(805 ILCS 5/2A.30) (from Ch. 32, par. 2A.30)
Sec. 2A.30.
Involuntary termination of close corporation status;
proceeding to prevent loss of status.
(a) If any event occurs that results in the breach of one or more of the
provisions or conditions set forth in paragraph (s) of Section 1.80 as
necessary to qualify the corporation as a close corporation, then upon
discovery by the corporation of the event, the corporation shall promptly
notify all of the shareholders in writing of the event and of the
shareholders' rights under subsection (b) of this Section. If, within 90
days after such notification, the breach is not remedied or a proceeding
under subsection (b) of this Section is not commenced, then the
corporation's status as a close corporation under this Article shall
terminate. In the event that all of the shareholders of the corporation
are not so notified within one year after the discovery by the corporation,
or a shareholder thereof, of the breach, then the corporation's status as a
close corporation under this Article shall terminate as of the last day of
that one year period, unless within that one year period the breach is
remedied or a proceeding is commenced under subsection (b) of this Section.

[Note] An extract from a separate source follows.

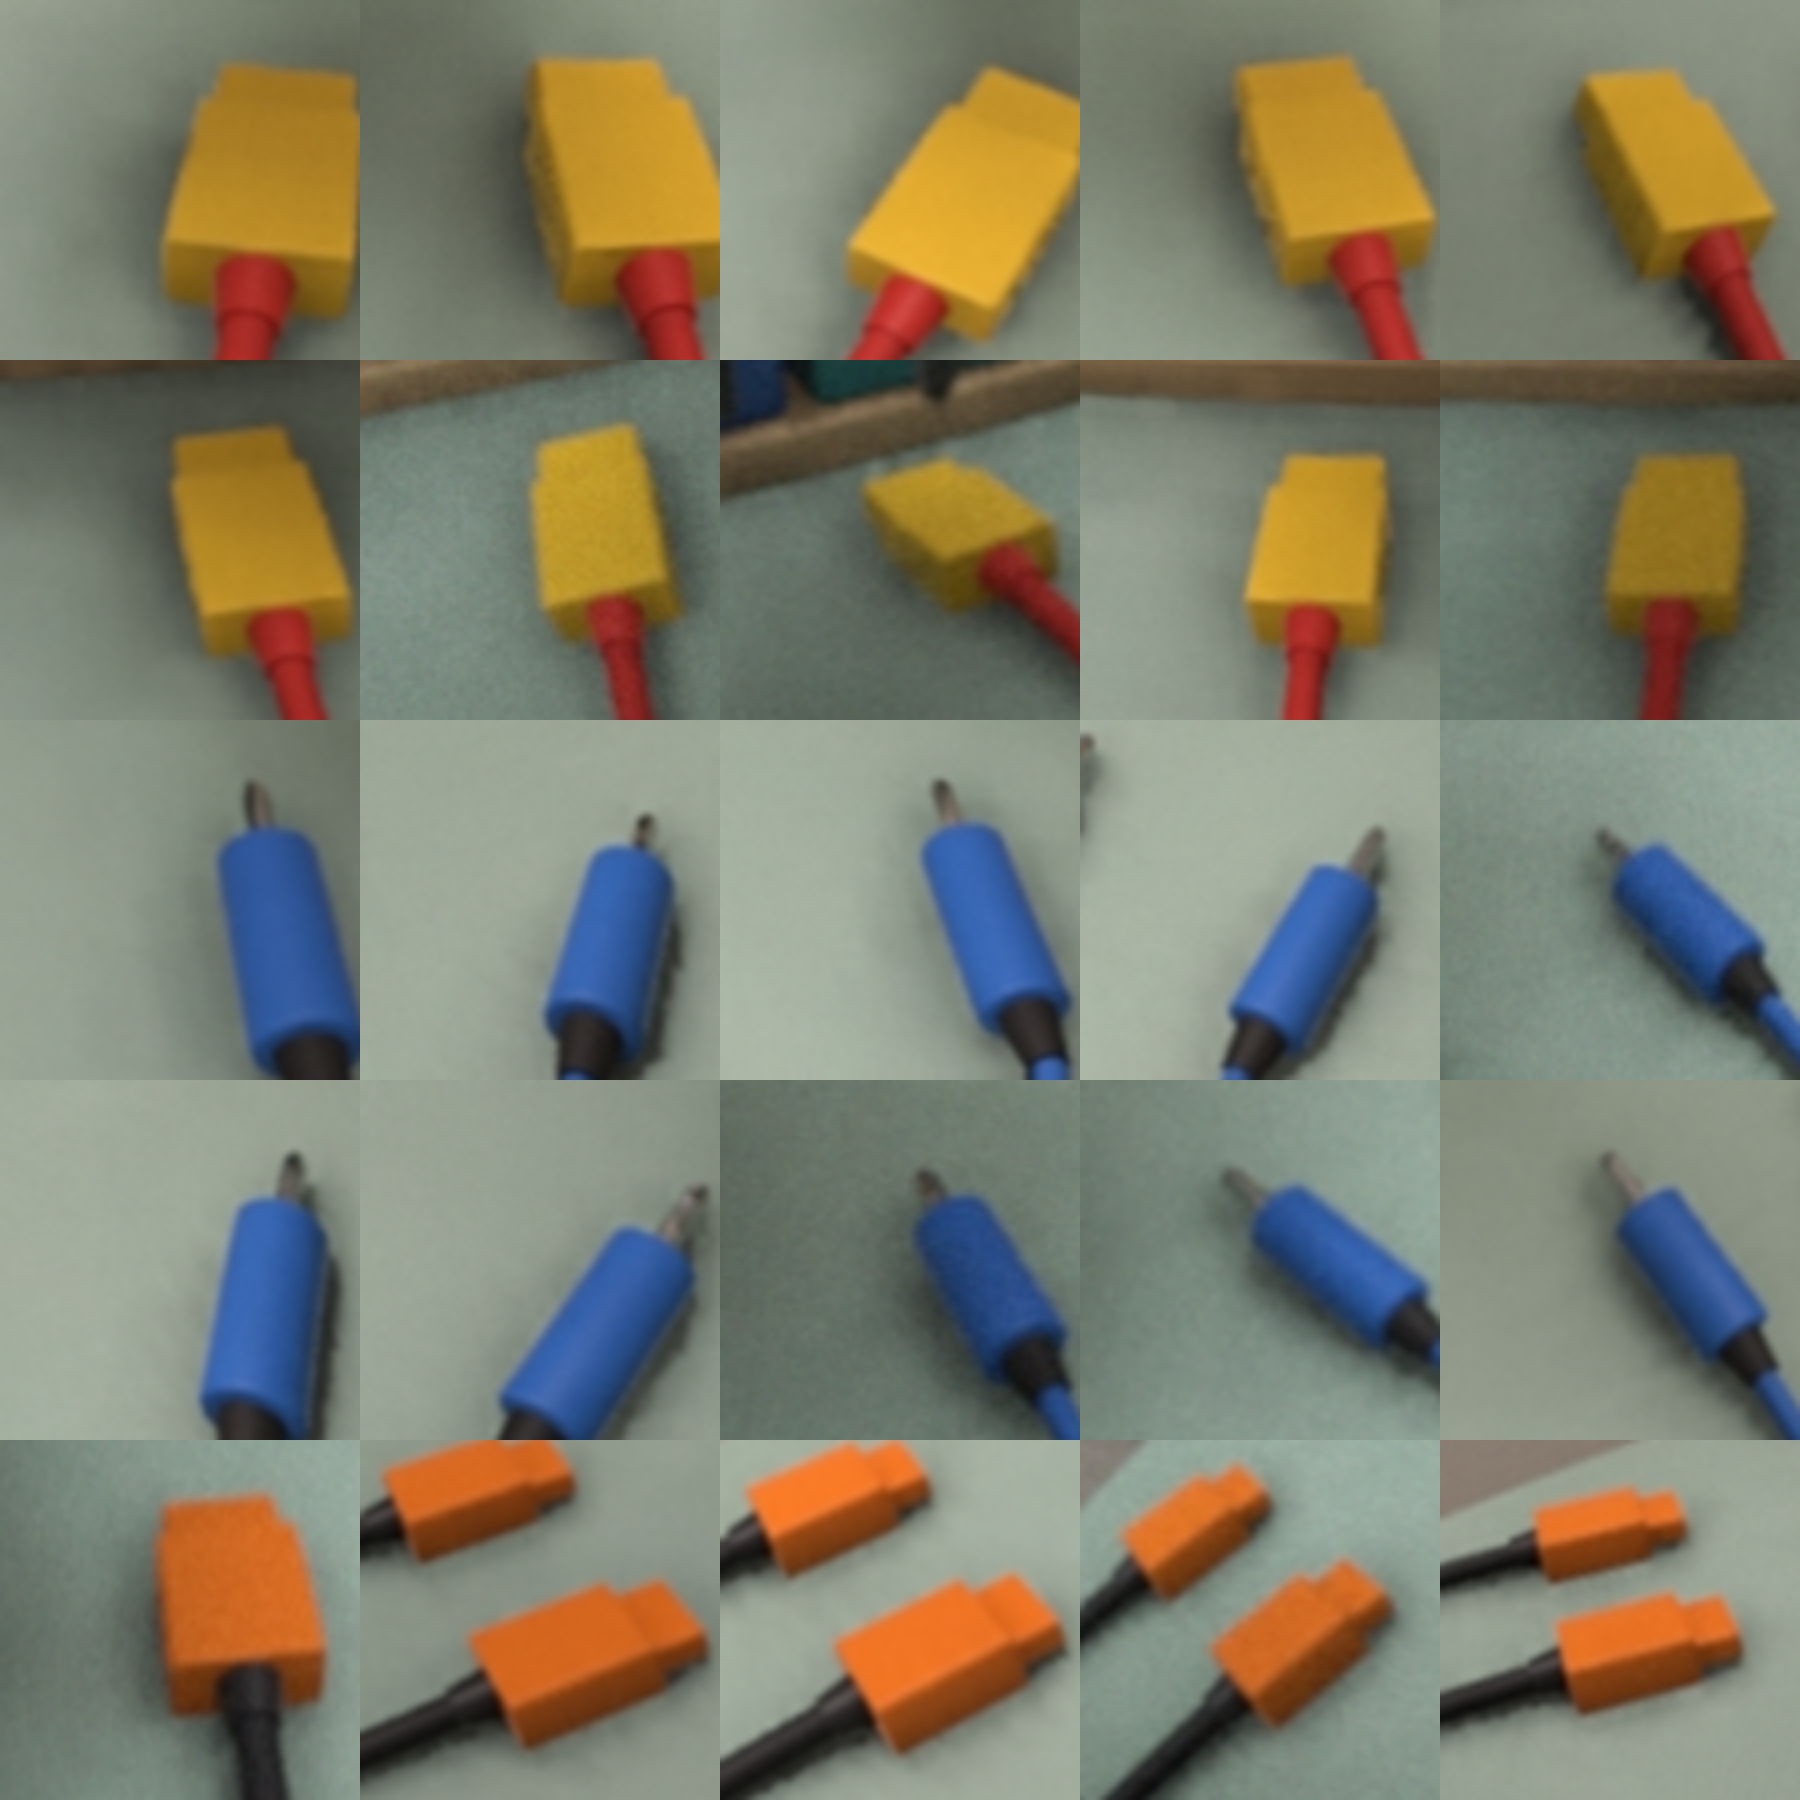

Upon termination as a close corporation, the corporation shall no longer
be governed by this Article, but shall continue to be governed by the
remaining provisions of this Act.
(b) The circuit court of the county in which the registered office of
the corporation is located, upon the suit of the corporation or any
shareholder thereof, shall have jurisdiction to issue all orders necessary
to prevent the corporation from losing its status as a close corporation,
or to restore its status as a close corporation by enjoining or setting
aside any act or threatened act on the part of the corporation or a
shareholder thereof which would be inconsistent with any of the provisions
or conditions set forth in paragraph (s) of Section 1.80 as necessary to
qualify the corporation as a close corporation, unless it is an action
approved in accordance with Section 2A.25. The circuit court shall enjoin
or set aside any transfer or threatened transfer of shares of a close
corporation which is contrary to any transfer restriction set forth in
paragraph (s) of Section 1.80.
(Source: P.A. 86-1328.)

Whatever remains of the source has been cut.